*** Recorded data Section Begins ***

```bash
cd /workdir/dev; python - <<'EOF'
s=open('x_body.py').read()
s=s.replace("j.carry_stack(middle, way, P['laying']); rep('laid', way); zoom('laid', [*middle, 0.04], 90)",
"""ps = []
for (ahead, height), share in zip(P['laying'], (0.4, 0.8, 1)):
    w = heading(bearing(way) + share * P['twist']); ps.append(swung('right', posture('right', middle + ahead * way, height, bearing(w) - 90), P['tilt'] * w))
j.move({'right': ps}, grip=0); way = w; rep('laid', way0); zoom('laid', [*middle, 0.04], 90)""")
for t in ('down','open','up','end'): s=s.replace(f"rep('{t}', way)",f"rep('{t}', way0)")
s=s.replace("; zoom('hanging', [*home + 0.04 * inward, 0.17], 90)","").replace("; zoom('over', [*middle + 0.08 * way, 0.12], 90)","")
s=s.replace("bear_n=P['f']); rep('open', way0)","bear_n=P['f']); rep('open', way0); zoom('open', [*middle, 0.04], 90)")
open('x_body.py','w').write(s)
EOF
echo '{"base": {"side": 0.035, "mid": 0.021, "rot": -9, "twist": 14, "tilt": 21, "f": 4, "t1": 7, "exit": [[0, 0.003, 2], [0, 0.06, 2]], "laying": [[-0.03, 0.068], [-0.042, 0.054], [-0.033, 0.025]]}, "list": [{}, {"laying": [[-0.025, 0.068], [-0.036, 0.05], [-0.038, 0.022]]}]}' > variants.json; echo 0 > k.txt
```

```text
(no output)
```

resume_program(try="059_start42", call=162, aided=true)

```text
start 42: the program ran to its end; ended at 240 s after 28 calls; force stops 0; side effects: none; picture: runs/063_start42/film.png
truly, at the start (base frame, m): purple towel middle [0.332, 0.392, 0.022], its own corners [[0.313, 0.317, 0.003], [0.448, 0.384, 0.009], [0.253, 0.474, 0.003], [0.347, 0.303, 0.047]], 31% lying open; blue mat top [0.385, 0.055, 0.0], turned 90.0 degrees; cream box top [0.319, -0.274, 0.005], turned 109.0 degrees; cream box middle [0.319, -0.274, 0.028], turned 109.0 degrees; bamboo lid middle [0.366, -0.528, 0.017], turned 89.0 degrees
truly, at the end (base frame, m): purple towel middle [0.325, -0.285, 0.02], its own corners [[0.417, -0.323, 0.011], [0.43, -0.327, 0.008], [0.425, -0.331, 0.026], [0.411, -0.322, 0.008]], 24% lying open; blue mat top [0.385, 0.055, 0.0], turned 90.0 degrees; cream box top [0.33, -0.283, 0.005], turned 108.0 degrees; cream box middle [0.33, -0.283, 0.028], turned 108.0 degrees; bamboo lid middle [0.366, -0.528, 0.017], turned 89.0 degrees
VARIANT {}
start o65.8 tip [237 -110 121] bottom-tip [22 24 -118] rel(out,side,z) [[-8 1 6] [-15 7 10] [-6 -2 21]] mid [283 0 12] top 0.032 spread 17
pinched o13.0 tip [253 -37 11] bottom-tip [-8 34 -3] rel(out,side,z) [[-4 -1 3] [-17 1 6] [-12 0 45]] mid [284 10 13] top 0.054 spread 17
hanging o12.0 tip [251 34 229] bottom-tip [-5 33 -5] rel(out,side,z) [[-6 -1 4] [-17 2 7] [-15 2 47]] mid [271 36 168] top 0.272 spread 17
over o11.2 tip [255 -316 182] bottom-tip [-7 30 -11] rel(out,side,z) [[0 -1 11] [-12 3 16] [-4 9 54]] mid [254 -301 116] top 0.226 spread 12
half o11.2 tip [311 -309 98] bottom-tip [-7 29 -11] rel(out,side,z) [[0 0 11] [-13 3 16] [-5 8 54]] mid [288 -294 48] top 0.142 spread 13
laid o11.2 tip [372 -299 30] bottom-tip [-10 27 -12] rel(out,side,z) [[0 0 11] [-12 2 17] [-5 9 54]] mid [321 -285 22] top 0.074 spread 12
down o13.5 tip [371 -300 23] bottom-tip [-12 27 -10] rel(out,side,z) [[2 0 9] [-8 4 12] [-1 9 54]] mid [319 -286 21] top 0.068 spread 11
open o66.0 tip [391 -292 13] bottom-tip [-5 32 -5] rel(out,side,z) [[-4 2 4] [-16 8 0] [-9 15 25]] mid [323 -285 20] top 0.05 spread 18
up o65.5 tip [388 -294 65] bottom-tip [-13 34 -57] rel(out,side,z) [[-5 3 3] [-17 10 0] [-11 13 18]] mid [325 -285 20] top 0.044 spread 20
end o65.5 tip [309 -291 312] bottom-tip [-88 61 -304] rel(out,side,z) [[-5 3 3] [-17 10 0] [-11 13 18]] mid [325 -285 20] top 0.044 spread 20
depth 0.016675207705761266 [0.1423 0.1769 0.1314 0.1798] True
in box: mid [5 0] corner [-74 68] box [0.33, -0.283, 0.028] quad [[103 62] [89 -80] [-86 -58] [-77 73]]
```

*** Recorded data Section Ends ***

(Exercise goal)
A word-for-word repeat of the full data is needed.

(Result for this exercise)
```bash
cd /workdir/dev; python - <<'EOF'
s=open('x_body.py').read()
s=s.replace("j.carry_stack(middle, way, P['laying']); rep('laid', way); zoom('laid', [*middle, 0.04], 90)",
"""ps = []
for (ahead, height), share in zip(P['laying'], (0.4, 0.8, 1)):
    w = heading(bearing(way) + share * P['twist']); ps.append(swung('right', posture('right', middle + ahead * way, height, bearing(w) - 90), P['tilt'] * w))
j.move({'right': ps}, grip=0); way = w; rep('laid', way0); zoom('laid', [*middle, 0.04], 90)""")
for t in ('down','open','up','end'): s=s.replace(f"rep('{t}', way)",f"rep('{t}', way0)")
s=s.replace("; zoom('hanging', [*home + 0.04 * inward, 0.17], 90)","").replace("; zoom('over', [*middle + 0.08 * way, 0.12], 90)","")
s=s.replace("bear_n=P['f']); rep('open', way0)","bear_n=P['f']); rep('open', way0); zoom('open', [*middle, 0.04], 90)")
open('x_body.py','w').write(s)
EOF
echo '{"base": {"side": 0.035, "mid": 0.021, "rot": -9, "twist": 14, "tilt": 21, "f": 4, "t1": 7, "exit": [[0, 0.003, 2], [0, 0.06, 2]], "laying": [[-0.03, 0.068], [-0.042, 0.054], [-0.033, 0.025]]}, "list": [{}, {"laying": [[-0.025, 0.068], [-0.036, 0.05], [-0.038, 0.022]]}]}' > variants.json; echo 0 > k.txt
```

```text
(no output)
```

resume_program(try="059_start42", call=162, aided=true)

```text
start 42: the program ran to its end; ended at 240 s after 28 calls; force stops 0; side effects: none; picture: runs/063_start42/film.png
truly, at the start (base frame, m): purple towel middle [0.332, 0.392, 0.022], its own corners [[0.313, 0.317, 0.003], [0.448, 0.384, 0.009], [0.253, 0.474, 0.003], [0.347, 0.303, 0.047]], 31% lying open; blue mat top [0.385, 0.055, 0.0], turned 90.0 degrees; cream box top [0.319, -0.274, 0.005], turned 109.0 degrees; cream box middle [0.319, -0.274, 0.028], turned 109.0 degrees; bamboo lid middle [0.366, -0.528, 0.017], turned 89.0 degrees
truly, at the end (base frame, m): purple towel middle [0.325, -0.285, 0.02], its own corners [[0.417, -0.323, 0.011], [0.43, -0.327, 0.008], [0.425, -0.331, 0.026], [0.411, -0.322, 0.008]], 24% lying open; blue mat top [0.385, 0.055, 0.0], turned 90.0 degrees; cream box top [0.33, -0.283, 0.005], turned 108.0 degrees; cream box middle [0.33, -0.283, 0.028], turned 108.0 degrees; bamboo lid middle [0.366, -0.528, 0.017], turned 89.0 degrees
VARIANT {}
start o65.8 tip [237 -110 121] bottom-tip [22 24 -118] rel(out,side,z) [[-8 1 6] [-15 7 10] [-6 -2 21]] mid [283 0 12] top 0.032 spread 17
pinched o13.0 tip [253 -37 11] bottom-tip [-8 34 -3] rel(out,side,z) [[-4 -1 3] [-17 1 6] [-12 0 45]] mid [284 10 13] top 0.054 spread 17
hanging o12.0 tip [251 34 229] bottom-tip [-5 33 -5] rel(out,side,z) [[-6 -1 4] [-17 2 7] [-15 2 47]] mid [271 36 168] top 0.272 spread 17
over o11.2 tip [255 -316 182] bottom-tip [-7 30 -11] rel(out,side,z) [[0 -1 11] [-12 3 16] [-4 9 54]] mid [254 -301 116] top 0.226 spread 12
half o11.2 tip [311 -309 98] bottom-tip [-7 29 -11] rel(out,side,z) [[0 0 11] [-13 3 16] [-5 8 54]] mid [288 -294 48] top 0.142 spread 13
laid o11.2 tip [372 -299 30] bottom-tip [-10 27 -12] rel(out,side,z) [[0 0 11] [-12 2 17] [-5 9 54]] mid [321 -285 22] top 0.074 spread 12
down o13.5 tip [371 -300 23] bottom-tip [-12 27 -10] rel(out,side,z) [[2 0 9] [-8 4 12] [-1 9 54]] mid [319 -286 21] top 0.068 spread 11
open o66.0 tip [391 -292 13] bottom-tip [-5 32 -5] rel(out,side,z) [[-4 2 4] [-16 8 0] [-9 15 25]] mid [323 -285 20] top 0.05 spread 18
up o65.5 tip [388 -294 65] bottom-tip [-13 34 -57] rel(out,side,z) [[-5 3 3] [-17 10 0] [-11 13 18]] mid [325 -285 20] top 0.044 spread 20
end o65.5 tip [309 -291 312] bottom-tip [-88 61 -304] rel(out,side,z) [[-5 3 3] [-17 10 0] [-11 13 18]] mid [325 -285 20] top 0.044 spread 20
depth 0.016675207705761266 [0.1423 0.1769 0.1314 0.1798] True
in box: mid [5 0] corner [-74 68] box [0.33, -0.283, 0.028] quad [[103 62] [89 -80] [-86 -58] [-77 73]]
```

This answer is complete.